Ore  13.00. Al distretto.

In tre diverse sale Beckett, Esposito e Ryan stavano interrogando, ciascuno separatamente, un clown alla volta. Ad ogni clown venivano poste le stesse domande, con lo stesso tono: nome, cognome, età,  dove si trovassero al momento degli omicidi di Sarah, di Tommy e di Holly, e con chi. Volevano sapere se tutti avessero un alibi e se, in particolar modo, qualcuno di loro potesse avere anche solo un movente per renderli dei possibili sospettati. Al momento la polizia non aveva niente contro di loro. Beckett aveva fatto recuperare dalla scientifica una ciocca delle loro parrucche, per confrontarle con il filo sintetico rosso trovato sulla terza scena del delitto. Inoltre, aveva fatto prendere un campione di DNA da ciascun clown, nel caso Lanie avesse trovato tracce di DNA da confrontare. Fino a che non fossero stati ottenuti dei riscontri, erano completamente liberi.
Castle camminava avanti e indietro da mezz’ora accanto alla scrivania di Kate. Aveva ascoltato due interrogatori ma nessuno dei due l’aveva colpito. Iniziava a dubitare della sua idea. Possibile che si fosse sbagliato?
Forse quei clown erano davvero innocenti, erano davvero persone serie che non avevano niente da nascondere. Insomma, un assassino di solito se colto alla sprovvista scappa, non si offre volontario ad un interrogatorio. Che cosa sapevano del killer pagliaccio? Che aveva ucciso tre bambini. Ok. Poi? Nulla. Un filo rosso, coriandoli e caramelle sulla terza vittima.
“Non ha senso. Non trovo nessuna connessione, un perché.”
Si sedette e guardò la lavagna bianca. Nessun sospetto, solo tre  visi sorridenti, tre bambini. Rick scosse la testa.

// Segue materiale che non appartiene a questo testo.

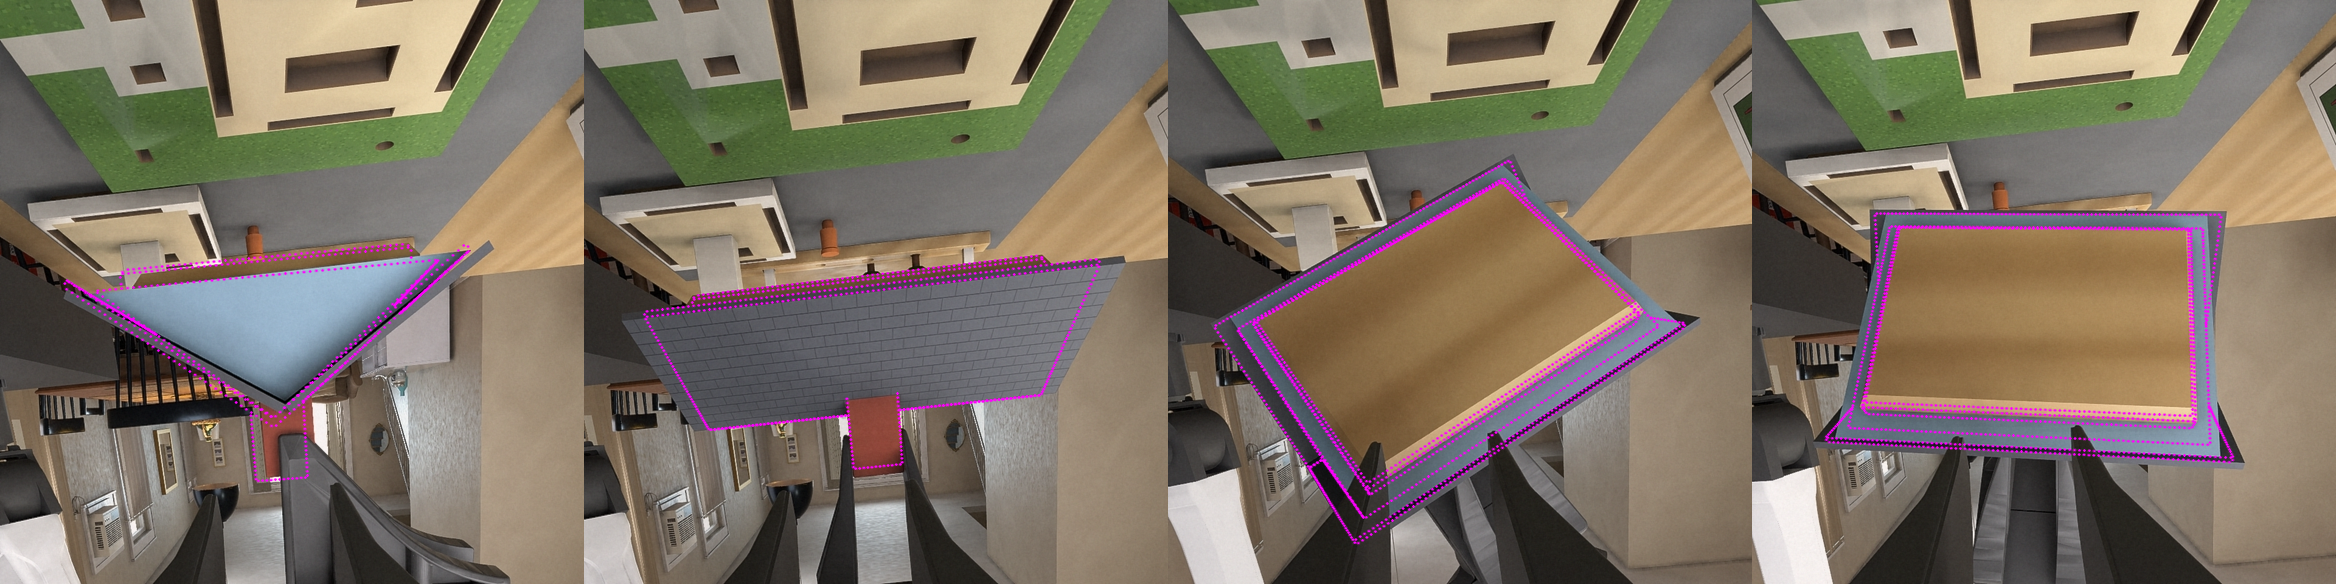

Prese il telefonino e scrisse un messaggio a sua figlia.
Appena lo inviò vide Esposito uscire dalla sala degli interrogatori.
“Ehi, novità?”
“Nessuna Castle. Adesso devo verificare gli alibi di tutti, aspetto che anche Ryan e Beckett finiscano i loro interrogatori. Tu? Ti sei fatto qualche idea?”
“No, è tutto così assurdo. Non riesco a trovare un indizio, niente. Neanche quest’idea del killer pagliaccio mi convince più. Erano tutti così tranquilli, non hanno mostrato alcun segno di timore per l’interrogatorio, non hanno voluto un avvocato, non erano spaventati.”
Esposito si mise al lavoro e Castle continuò a guardare la lavagna.
Sarah, Tommy, Holly.

Beckett stava interrogando il signor Harvey.
“Signor Harvey, ha mai visto questi bambini?” gli chiese, mostrandogli le fotografie.
“Detective, vediamo tantissimi bambini ogni giorno. Agli spettacoli e anche alle prove. Questi tre non mi sembra di ricordarli comunque. La mia compagnia ed io siamo qui a New York da tre giorni.”
“Appunto, da quando sono iniziati gli omicidi.”
“Detective, noi non uccidiamo i bambini! Come glielo devo dire? Le ho detto dove mi trovavo al momento degli omicidi, con chi ero, può verificarlo anche adesso vedrà che i miei alibi reggono. Amo i bambini. Sono la mia ragione di vita! Sono un pagliaccio per professione e lo faccio per loro.”
“Sospetta di qualcuno della sua compagnia?”
“No, garantisco io per tutti i miei colleghi. Li conosco da una vita, sono persone responsabili e fidate, non torcerebbero mai un capello a un bambino. Detective glielo posso giurare!”
“Non ho bisogno di giuramenti, ho bisogno di prove. La scientifica sta analizzando le vostre parrucche, sa che se il filo trovato sul luogo del delitto corrisponde possiamo arrestarvi? Le conviene dirmi la verità.”
“Detective non so più come dirglielo. Noi facciamo questo lavoro e veniamo pagati una miseria. Ma la vera paga, ciò che ci rende felici, sono i sorrisi che questi bambini ci regalano quando gli offriamo divertimento, palloncini, zucchero filato, o quando ci vedono saltare e fare le capriole…”
Kate lo interruppe: “Palloncini! Ne ha uno qui?”
“Certo” rispose quello, togliendosi dalla tasca della giacca un filo azzurro, “So fare molte figure, ma va per la maggiore il cagnolino per le femminucce e la spada per i maschietti.” disse.
Kate prese il palloncino sgonfio e se lo strinse intorno al polso. Strinse forte. Contò qualche secondo e lasciò la presa. Osservò attentamente il segno rimastole.
Si alzò dalla sedia e corse alla lavagna bianca.
Castle nel vederla si alzò dalla sua sedia e la osservò curioso, sperando che avesse trovato qualcosa.
Beckett prese la fotografia del segno sul collo della terza vittima.
Il segno era perfettamente uguale a quello sul suo polso.
Holly era stata strangolata con un palloncino.
La pista dei clown si stava rivelando giusta.
Afferrò il telefono e chiamò Lanie: “Ti prego dimmi che hai i risultati delle analisi.”
“Beckett abbiamo un DNA. È di un uomo ma non è presente nei registri. Adesso lo confronto con quello di tutti i sospettati. Sono 15, dammi un’ora.”
“Lanie, ho trovato l’arma del delitto del terzo omicidio.”
“Cos’è?!”
“Un palloncino.”
“Ma è terribile!”
“Lo so.”
“Ma per le altre due vittime il segno è diverso. Era più grosso. Non può essere.”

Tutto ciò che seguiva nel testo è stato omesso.